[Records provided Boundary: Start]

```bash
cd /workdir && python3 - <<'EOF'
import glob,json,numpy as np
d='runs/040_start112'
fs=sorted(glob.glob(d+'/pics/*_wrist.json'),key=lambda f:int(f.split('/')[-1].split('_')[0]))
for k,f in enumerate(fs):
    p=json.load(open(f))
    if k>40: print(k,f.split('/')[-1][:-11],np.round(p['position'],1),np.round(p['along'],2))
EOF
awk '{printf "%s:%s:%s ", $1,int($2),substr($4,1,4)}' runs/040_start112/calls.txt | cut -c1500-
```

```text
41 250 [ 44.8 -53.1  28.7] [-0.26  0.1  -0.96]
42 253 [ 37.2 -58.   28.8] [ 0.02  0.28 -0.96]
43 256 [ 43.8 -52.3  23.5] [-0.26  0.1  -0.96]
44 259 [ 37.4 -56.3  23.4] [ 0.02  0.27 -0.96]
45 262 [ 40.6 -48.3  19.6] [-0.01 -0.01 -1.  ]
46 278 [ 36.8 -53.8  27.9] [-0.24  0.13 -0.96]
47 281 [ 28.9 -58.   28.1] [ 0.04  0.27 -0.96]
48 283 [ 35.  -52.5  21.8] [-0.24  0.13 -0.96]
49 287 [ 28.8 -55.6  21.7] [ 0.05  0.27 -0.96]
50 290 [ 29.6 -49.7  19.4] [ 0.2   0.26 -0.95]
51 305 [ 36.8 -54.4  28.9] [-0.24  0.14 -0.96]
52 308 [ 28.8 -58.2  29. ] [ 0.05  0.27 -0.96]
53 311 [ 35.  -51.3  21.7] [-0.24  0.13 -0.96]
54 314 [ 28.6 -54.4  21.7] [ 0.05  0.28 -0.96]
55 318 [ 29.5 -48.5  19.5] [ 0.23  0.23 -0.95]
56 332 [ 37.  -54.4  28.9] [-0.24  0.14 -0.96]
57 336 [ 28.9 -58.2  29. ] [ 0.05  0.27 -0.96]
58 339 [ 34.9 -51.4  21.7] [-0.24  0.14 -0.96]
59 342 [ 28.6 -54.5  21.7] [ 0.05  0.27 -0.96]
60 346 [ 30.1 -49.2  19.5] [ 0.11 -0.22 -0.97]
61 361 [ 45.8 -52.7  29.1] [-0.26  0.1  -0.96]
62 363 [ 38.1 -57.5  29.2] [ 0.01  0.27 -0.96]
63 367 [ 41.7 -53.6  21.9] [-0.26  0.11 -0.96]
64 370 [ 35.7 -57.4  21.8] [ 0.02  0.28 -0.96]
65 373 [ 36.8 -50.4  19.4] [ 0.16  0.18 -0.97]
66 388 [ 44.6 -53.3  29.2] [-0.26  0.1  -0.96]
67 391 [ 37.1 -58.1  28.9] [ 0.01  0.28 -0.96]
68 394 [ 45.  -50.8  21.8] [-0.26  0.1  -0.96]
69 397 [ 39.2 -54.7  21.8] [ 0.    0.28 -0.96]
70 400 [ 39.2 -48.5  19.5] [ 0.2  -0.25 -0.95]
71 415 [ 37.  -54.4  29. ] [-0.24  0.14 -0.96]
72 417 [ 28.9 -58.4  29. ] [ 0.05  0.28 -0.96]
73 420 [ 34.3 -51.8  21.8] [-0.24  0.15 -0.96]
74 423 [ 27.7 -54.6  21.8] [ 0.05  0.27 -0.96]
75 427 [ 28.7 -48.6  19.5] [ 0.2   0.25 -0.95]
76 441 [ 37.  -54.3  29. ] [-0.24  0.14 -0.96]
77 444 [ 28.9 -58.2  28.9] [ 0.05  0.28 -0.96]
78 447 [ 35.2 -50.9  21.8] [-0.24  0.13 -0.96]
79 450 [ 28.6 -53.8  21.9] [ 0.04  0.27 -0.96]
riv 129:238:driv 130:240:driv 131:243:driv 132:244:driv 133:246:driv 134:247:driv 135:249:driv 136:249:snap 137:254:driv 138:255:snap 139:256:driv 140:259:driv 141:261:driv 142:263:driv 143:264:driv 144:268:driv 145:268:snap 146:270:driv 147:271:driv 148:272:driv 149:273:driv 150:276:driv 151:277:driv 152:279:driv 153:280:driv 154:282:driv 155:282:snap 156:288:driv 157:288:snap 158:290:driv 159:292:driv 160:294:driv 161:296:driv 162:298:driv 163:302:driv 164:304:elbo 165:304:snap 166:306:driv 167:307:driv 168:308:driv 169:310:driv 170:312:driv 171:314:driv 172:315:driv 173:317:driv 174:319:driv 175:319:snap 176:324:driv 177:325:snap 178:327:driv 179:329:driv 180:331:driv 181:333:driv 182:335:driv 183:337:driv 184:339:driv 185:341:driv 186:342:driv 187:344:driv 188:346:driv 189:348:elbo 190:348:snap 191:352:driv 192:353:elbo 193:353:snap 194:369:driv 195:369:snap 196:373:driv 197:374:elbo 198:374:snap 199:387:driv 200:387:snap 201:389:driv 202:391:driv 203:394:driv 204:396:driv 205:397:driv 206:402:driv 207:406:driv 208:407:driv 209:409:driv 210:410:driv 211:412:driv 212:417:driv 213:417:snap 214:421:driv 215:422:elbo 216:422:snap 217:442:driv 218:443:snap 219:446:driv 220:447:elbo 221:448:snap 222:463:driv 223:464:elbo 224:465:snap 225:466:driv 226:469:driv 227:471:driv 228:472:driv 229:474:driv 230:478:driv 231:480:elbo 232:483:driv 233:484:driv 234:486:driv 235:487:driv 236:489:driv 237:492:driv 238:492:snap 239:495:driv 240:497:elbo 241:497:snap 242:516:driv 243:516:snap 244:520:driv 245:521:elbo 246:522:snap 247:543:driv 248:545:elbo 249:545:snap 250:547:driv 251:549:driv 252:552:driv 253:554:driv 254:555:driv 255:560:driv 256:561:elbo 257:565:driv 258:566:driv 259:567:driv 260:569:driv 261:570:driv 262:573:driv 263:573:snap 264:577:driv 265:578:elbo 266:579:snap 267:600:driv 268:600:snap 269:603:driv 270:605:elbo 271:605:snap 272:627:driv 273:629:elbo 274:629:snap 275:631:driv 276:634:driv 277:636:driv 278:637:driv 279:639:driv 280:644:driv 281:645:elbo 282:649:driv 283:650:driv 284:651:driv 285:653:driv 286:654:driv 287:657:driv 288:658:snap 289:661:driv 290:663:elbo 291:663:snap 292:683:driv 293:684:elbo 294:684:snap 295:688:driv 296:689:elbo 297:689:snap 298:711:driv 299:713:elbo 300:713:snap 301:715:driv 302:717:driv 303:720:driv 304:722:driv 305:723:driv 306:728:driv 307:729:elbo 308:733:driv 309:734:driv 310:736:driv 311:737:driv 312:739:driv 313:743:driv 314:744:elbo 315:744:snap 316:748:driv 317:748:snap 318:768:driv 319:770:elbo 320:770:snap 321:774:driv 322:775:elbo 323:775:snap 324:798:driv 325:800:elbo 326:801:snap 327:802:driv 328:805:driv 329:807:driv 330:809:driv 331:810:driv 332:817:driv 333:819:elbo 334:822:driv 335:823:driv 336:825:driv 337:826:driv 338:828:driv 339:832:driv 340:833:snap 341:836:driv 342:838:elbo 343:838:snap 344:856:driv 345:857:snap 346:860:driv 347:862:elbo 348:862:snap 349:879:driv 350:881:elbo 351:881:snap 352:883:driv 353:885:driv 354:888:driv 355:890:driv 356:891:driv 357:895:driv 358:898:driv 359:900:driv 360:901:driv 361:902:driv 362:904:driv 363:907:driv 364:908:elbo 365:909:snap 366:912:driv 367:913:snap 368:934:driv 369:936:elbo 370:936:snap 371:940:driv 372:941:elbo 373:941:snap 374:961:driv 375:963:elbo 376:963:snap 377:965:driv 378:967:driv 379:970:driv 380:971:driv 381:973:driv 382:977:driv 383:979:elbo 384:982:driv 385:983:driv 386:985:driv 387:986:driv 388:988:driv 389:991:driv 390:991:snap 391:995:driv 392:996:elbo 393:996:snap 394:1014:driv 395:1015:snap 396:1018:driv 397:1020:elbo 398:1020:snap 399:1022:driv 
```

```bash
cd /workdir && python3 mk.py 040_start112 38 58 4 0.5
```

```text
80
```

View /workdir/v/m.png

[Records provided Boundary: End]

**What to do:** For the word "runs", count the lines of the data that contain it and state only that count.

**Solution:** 2